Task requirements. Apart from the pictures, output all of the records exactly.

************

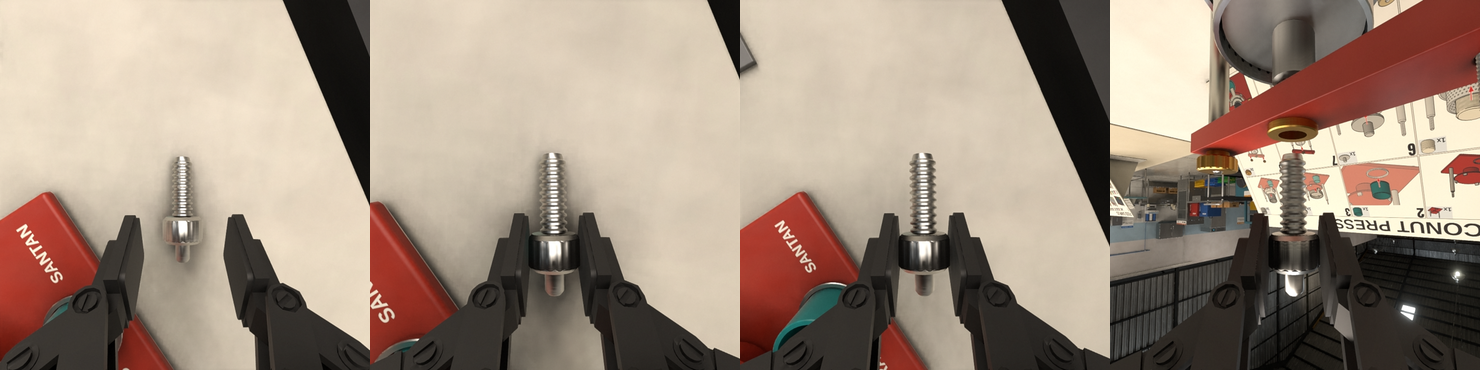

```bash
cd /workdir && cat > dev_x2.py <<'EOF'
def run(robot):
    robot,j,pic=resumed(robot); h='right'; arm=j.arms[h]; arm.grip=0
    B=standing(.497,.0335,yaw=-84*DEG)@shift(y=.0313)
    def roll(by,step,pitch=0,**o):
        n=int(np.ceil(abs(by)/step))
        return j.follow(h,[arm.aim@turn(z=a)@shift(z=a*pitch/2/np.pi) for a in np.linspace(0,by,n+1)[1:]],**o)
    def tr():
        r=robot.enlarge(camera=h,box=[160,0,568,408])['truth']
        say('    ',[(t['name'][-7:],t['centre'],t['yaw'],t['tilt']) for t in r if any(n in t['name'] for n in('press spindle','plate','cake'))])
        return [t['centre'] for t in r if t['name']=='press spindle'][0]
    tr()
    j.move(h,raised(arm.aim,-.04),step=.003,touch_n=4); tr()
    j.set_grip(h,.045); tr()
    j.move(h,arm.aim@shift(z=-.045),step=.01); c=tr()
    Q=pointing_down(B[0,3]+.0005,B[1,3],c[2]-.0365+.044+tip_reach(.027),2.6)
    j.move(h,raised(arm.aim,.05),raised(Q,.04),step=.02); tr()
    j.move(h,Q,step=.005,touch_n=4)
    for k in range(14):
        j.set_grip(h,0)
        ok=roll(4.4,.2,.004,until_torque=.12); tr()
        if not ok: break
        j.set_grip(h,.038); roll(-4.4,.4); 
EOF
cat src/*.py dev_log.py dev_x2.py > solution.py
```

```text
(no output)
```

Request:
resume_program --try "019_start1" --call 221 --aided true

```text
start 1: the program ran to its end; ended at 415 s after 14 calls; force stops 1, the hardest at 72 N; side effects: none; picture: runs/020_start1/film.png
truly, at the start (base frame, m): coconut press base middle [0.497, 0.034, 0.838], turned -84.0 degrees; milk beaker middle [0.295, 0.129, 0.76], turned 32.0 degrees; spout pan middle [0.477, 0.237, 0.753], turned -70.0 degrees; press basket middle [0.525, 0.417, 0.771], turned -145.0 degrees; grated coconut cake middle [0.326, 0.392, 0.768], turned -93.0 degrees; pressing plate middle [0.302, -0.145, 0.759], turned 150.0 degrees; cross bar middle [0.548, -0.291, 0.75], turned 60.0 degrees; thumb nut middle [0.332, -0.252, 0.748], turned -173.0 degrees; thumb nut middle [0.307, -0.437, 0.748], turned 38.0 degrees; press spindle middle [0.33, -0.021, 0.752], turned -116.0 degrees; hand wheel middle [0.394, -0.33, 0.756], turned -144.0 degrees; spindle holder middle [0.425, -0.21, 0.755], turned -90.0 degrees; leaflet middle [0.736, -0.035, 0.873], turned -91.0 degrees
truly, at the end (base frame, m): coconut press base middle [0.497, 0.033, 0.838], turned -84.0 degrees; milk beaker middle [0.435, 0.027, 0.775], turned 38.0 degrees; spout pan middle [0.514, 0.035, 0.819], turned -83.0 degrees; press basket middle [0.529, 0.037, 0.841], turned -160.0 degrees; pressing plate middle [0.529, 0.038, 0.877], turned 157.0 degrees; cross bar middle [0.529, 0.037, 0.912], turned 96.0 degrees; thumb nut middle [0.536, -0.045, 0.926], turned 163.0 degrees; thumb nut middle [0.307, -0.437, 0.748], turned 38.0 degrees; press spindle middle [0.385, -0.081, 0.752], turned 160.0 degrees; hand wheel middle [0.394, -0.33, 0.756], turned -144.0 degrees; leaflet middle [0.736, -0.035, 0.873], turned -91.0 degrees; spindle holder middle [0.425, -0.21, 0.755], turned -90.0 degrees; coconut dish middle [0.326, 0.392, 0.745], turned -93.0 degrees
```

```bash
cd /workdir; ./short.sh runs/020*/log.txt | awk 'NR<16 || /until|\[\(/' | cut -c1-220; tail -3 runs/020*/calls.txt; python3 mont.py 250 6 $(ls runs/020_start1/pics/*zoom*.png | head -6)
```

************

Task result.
```bash
cd /workdir && cat > dev_x2.py <<'EOF'
def run(robot):
    robot,j,pic=resumed(robot); h='right'; arm=j.arms[h]; arm.grip=0
    B=standing(.497,.0335,yaw=-84*DEG)@shift(y=.0313)
    def roll(by,step,pitch=0,**o):
        n=int(np.ceil(abs(by)/step))
        return j.follow(h,[arm.aim@turn(z=a)@shift(z=a*pitch/2/np.pi) for a in np.linspace(0,by,n+1)[1:]],**o)
    def tr():
        r=robot.enlarge(camera=h,box=[160,0,568,408])['truth']
        say('    ',[(t['name'][-7:],t['centre'],t['yaw'],t['tilt']) for t in r if any(n in t['name'] for n in('press spindle','plate','cake'))])
        return [t['centre'] for t in r if t['name']=='press spindle'][0]
    tr()
    j.move(h,raised(arm.aim,-.04),step=.003,touch_n=4); tr()
    j.set_grip(h,.045); tr()
    j.move(h,arm.aim@shift(z=-.045),step=.01); c=tr()
    Q=pointing_down(B[0,3]+.0005,B[1,3],c[2]-.0365+.044+tip_reach(.027),2.6)
    j.move(h,raised(arm.aim,.05),raised(Q,.04),step=.02); tr()
    j.move(h,Q,step=.005,touch_n=4)
    for k in range(14):
        j.set_grip(h,0)
        ok=roll(4.4,.2,.004,until_torque=.12); tr()
        if not ok: break
        j.set_grip(h,.038); roll(-4.4,.4); 
EOF
cat src/*.py dev_log.py dev_x2.py > solution.py
```

```text
(no output)
```

Request:
resume_program --try "019_start1" --call 221 --aided true

```text
start 1: the program ran to its end; ended at 415 s after 14 calls; force stops 1, the hardest at 72 N; side effects: none; picture: runs/020_start1/film.png
truly, at the start (base frame, m): coconut press base middle [0.497, 0.034, 0.838], turned -84.0 degrees; milk beaker middle [0.295, 0.129, 0.76], turned 32.0 degrees; spout pan middle [0.477, 0.237, 0.753], turned -70.0 degrees; press basket middle [0.525, 0.417, 0.771], turned -145.0 degrees; grated coconut cake middle [0.326, 0.392, 0.768], turned -93.0 degrees; pressing plate middle [0.302, -0.145, 0.759], turned 150.0 degrees; cross bar middle [0.548, -0.291, 0.75], turned 60.0 degrees; thumb nut middle [0.332, -0.252, 0.748], turned -173.0 degrees; thumb nut middle [0.307, -0.437, 0.748], turned 38.0 degrees; press spindle middle [0.33, -0.021, 0.752], turned -116.0 degrees; hand wheel middle [0.394, -0.33, 0.756], turned -144.0 degrees; spindle holder middle [0.425, -0.21, 0.755], turned -90.0 degrees; leaflet middle [0.736, -0.035, 0.873], turned -91.0 degrees
truly, at the end (base frame, m): coconut press base middle [0.497, 0.033, 0.838], turned -84.0 degrees; milk beaker middle [0.435, 0.027, 0.775], turned 38.0 degrees; spout pan middle [0.514, 0.035, 0.819], turned -83.0 degrees; press basket middle [0.529, 0.037, 0.841], turned -160.0 degrees; pressing plate middle [0.529, 0.038, 0.877], turned 157.0 degrees; cross bar middle [0.529, 0.037, 0.912], turned 96.0 degrees; thumb nut middle [0.536, -0.045, 0.926], turned 163.0 degrees; thumb nut middle [0.307, -0.437, 0.748], turned 38.0 degrees; press spindle middle [0.385, -0.081, 0.752], turned 160.0 degrees; hand wheel middle [0.394, -0.33, 0.756], turned -144.0 degrees; leaflet middle [0.736, -0.035, 0.873], turned -91.0 degrees; spindle holder middle [0.425, -0.21, 0.755], turned -90.0 degrees; coconut dish middle [0.326, 0.392, 0.745], turned -93.0 degrees
```

```bash
cd /workdir; ./short.sh runs/020*/log.txt | awk 'NR<16 || /until|\[\(/' | cut -c1-220; tail -3 runs/020*/calls.txt; python3 mont.py 250 6 $(ls runs/020_start1/pics/*zoom*.png | head -6)
```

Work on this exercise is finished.